À l’issue de votre étude, quelles sont les pistes de réflexion qui émergent pour améliorer l’accès aux soins ?

TA – Premièrement, le coût de l’accouchement est un frein évident qui vient s’ajouter à la distance et à l’impossibilité de prédire la date. La gratuité permettrait d’augmenter la fréquentation du CSB. Ensuite, l’amélioration des kits distribués aux femmes ayant accouché aurait un impact certain sur la fréquentation des consultations néonatales. La distribution de médicaments contre le sovoka, l’infection potentiellement mortelle qui touche les femmes ayant accouché, aurait un effet très incitatif.
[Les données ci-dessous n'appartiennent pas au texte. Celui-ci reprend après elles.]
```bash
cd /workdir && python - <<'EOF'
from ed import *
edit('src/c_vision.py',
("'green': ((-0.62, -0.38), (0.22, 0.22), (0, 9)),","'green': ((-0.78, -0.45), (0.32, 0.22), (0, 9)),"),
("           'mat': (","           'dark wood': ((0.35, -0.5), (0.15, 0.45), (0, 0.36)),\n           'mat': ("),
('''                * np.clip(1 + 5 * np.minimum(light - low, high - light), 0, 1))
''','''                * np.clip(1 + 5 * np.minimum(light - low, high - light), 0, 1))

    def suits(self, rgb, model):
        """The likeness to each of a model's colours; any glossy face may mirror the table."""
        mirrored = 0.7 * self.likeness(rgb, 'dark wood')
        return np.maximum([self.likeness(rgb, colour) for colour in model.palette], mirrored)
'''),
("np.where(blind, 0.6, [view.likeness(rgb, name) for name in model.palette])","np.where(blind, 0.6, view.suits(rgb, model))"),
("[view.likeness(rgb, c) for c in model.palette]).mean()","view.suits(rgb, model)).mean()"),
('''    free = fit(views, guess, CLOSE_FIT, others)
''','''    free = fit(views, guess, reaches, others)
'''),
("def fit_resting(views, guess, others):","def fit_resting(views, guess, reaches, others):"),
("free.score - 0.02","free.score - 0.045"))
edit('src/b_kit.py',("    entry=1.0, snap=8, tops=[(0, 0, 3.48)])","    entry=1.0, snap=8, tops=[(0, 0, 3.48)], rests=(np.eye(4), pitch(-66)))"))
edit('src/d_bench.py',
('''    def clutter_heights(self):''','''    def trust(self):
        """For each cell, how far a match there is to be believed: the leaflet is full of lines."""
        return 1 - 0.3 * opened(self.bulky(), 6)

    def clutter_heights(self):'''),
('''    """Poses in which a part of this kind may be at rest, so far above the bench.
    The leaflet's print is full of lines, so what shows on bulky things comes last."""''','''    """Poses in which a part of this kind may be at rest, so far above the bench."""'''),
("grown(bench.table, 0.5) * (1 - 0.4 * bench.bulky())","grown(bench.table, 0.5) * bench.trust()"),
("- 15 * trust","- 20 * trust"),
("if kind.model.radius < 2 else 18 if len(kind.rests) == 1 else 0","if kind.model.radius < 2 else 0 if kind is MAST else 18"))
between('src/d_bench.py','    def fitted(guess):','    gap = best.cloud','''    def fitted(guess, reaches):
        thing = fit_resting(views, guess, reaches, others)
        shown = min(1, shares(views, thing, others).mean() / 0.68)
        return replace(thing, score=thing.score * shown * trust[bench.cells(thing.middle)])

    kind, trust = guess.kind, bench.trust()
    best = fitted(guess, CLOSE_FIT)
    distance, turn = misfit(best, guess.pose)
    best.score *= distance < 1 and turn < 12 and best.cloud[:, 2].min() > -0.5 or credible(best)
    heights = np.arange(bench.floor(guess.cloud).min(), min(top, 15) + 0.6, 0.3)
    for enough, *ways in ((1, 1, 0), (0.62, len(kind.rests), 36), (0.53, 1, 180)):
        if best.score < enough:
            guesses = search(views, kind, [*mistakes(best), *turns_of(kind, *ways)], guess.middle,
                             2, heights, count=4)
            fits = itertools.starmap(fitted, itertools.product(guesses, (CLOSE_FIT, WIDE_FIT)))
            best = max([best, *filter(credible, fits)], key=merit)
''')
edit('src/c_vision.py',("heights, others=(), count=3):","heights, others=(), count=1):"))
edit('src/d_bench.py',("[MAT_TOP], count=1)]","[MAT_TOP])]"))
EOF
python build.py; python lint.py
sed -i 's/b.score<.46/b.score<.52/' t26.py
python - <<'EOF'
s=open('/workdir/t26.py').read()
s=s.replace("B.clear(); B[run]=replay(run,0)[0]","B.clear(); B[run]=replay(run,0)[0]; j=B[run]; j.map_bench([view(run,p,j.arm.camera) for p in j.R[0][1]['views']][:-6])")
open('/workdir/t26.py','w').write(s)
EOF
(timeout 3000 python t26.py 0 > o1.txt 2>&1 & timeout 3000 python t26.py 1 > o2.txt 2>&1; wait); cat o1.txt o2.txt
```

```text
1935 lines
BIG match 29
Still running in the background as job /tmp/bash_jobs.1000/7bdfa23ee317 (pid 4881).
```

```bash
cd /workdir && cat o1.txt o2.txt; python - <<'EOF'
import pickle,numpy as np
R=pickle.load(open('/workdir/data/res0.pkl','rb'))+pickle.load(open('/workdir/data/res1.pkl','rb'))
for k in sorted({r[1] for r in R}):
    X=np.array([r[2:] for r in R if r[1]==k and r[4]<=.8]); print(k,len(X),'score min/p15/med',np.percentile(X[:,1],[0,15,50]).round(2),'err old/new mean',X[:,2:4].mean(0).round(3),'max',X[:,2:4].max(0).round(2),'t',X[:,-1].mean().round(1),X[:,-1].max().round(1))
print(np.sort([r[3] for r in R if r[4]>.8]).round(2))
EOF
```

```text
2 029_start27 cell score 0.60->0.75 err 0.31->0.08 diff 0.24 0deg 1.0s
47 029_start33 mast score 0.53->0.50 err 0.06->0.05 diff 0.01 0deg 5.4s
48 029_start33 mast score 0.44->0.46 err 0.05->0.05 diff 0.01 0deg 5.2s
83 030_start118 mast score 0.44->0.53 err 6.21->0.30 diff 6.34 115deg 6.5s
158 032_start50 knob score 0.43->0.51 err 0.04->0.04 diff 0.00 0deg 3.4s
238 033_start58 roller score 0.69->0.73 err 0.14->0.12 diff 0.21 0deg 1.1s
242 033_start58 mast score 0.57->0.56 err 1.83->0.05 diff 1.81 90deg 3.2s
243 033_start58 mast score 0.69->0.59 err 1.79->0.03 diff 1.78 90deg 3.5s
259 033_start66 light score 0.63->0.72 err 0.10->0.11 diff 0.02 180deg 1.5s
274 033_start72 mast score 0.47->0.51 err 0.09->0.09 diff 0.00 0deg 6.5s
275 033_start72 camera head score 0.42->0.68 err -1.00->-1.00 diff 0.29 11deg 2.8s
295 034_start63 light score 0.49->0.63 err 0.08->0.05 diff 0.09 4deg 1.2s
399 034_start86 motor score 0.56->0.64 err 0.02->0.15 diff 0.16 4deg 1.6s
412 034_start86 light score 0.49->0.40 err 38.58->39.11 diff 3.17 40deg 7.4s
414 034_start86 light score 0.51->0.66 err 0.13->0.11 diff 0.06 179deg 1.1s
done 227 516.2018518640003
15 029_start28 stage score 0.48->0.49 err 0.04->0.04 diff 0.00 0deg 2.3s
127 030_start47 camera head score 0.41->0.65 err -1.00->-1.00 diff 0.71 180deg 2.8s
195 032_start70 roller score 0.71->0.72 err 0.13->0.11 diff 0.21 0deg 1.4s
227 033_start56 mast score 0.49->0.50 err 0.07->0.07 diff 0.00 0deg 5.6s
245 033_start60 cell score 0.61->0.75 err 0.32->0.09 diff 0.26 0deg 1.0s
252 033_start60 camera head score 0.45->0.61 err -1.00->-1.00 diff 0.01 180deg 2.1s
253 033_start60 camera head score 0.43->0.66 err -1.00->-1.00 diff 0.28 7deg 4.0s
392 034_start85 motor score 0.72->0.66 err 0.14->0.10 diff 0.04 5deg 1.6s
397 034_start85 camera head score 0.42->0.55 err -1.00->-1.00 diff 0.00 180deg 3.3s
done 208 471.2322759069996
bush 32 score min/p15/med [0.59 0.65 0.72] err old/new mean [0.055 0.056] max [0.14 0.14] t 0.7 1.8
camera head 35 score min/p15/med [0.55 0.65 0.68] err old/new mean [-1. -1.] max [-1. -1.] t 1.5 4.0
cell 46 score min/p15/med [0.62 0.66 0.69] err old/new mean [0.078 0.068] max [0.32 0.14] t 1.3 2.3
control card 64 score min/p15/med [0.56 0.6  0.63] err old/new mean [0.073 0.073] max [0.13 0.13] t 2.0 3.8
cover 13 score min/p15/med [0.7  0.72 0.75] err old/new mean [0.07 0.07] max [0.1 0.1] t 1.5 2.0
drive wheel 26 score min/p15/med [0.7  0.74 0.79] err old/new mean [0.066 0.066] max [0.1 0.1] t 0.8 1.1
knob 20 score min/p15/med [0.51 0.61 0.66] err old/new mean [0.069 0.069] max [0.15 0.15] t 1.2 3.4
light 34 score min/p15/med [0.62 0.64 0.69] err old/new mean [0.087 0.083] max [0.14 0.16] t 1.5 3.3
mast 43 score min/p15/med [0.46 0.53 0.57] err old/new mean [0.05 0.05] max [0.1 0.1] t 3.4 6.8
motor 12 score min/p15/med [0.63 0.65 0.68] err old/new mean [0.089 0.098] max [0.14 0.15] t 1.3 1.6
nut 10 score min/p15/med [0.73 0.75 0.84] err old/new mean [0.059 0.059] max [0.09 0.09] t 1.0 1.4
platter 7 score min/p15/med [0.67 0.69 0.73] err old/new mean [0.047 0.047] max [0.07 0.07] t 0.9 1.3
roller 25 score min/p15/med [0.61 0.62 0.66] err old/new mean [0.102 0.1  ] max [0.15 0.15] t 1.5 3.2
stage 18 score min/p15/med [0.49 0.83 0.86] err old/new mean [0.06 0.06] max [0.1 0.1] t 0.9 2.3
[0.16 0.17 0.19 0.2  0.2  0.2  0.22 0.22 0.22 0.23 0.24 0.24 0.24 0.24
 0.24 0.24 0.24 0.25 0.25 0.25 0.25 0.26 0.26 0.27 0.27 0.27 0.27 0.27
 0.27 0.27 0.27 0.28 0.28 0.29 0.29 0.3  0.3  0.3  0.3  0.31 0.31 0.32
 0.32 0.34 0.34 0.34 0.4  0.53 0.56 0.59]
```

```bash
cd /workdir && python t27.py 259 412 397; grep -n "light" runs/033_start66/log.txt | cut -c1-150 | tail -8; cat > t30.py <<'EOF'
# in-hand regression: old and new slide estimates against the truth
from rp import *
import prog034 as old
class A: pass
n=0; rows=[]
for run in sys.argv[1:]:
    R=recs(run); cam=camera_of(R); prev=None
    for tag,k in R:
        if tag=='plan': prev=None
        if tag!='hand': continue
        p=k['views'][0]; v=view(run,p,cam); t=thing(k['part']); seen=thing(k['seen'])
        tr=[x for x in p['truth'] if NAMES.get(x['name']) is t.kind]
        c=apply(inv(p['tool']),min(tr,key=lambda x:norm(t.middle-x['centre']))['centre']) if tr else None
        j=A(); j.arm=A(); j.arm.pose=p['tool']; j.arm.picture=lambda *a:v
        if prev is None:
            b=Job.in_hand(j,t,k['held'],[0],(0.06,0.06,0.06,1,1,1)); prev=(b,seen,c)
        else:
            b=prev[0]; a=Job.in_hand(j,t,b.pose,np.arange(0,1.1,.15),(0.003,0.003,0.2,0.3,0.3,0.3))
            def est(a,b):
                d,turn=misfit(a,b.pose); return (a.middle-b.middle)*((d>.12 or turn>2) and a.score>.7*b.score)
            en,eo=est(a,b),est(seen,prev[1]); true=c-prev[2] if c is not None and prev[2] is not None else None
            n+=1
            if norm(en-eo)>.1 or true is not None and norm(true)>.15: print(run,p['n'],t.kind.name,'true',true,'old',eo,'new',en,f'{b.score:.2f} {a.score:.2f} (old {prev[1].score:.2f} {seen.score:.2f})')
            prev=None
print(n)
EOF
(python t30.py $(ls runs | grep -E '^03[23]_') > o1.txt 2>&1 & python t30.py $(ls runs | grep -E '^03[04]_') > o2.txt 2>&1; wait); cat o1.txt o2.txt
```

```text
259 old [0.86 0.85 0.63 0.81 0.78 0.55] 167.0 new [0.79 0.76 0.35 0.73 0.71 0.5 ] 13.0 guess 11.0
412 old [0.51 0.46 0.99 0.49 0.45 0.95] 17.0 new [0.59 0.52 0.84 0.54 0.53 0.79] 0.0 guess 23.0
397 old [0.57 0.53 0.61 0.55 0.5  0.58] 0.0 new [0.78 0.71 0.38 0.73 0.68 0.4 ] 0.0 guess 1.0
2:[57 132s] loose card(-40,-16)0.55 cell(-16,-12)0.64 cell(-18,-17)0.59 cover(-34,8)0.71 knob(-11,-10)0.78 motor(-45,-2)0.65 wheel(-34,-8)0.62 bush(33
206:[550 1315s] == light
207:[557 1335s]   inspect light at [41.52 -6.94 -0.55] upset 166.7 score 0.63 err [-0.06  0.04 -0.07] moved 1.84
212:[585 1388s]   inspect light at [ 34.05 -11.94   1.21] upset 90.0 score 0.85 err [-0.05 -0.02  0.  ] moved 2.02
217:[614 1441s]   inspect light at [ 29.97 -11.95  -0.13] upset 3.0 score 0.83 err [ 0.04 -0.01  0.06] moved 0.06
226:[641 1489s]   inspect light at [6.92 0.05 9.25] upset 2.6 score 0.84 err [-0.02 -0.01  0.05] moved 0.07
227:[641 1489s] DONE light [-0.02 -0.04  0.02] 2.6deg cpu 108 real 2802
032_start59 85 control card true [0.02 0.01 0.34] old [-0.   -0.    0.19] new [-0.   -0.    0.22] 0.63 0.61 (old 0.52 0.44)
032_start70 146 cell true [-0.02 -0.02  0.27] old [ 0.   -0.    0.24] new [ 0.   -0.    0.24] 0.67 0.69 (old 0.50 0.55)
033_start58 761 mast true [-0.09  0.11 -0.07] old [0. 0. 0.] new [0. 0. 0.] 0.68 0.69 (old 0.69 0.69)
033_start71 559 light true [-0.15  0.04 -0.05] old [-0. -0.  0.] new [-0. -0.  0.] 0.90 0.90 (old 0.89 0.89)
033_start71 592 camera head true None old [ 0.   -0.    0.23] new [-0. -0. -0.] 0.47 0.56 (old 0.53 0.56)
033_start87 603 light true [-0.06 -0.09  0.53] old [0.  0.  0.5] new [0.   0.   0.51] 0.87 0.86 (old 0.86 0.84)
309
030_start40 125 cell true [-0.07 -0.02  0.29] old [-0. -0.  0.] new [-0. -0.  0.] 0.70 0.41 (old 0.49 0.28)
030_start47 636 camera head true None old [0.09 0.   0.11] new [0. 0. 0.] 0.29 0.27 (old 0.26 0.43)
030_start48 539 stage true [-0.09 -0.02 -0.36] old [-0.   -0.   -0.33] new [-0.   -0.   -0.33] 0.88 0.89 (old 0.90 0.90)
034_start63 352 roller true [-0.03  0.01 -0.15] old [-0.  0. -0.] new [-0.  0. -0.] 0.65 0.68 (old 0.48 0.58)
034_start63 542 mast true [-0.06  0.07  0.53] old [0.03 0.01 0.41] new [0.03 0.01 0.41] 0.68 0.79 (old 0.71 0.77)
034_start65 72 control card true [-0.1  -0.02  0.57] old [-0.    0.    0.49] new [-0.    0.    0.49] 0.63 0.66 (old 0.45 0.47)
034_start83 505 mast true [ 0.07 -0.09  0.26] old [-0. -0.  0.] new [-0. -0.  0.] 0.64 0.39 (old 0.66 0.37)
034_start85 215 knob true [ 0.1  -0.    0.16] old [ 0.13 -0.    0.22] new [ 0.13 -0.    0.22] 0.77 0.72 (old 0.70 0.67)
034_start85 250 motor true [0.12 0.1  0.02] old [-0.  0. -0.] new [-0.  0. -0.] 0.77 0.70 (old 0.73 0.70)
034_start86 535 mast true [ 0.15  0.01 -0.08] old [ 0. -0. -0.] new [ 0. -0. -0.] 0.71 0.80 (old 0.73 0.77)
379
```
Les femmes ont pleinement conscience de ce risque.

Enfin, l’étude montre que les pratiques traditionnelles ne sont pas un obstacle à la médecine moderne. Au contraire, les agents communautaires ont eu un rôle positif dans les campagnes de vaccination. Pourtant, le monde médical regarde les matrones avec une certaine condescendance. C’est sans doute de ce côté-là qu’il y a un rejet. Nous pensons qu’il faudrait valoriser le rôle des matrones, plutôt que de nier leur importance. Ainsi, pourrait-on les recruter pour les campagnes de sensibilisation de façon à les impliquer dans le recours aux soins médicalisés. Du point de vue des femmes enceintes, il serait plus facile d’aller au CSB accompagnées d’une femme en qui elles ont confiance. On pourrait valoriser les matrones en leur confiant des tâches non médicales comme le nettoyage du matériel. La médecine moderne a tout intérêt à collaborer avec les matrones. Il y a une vraie complémentarité à développer car ce sont elles qui sont les plus aptes à faire circuler l’information.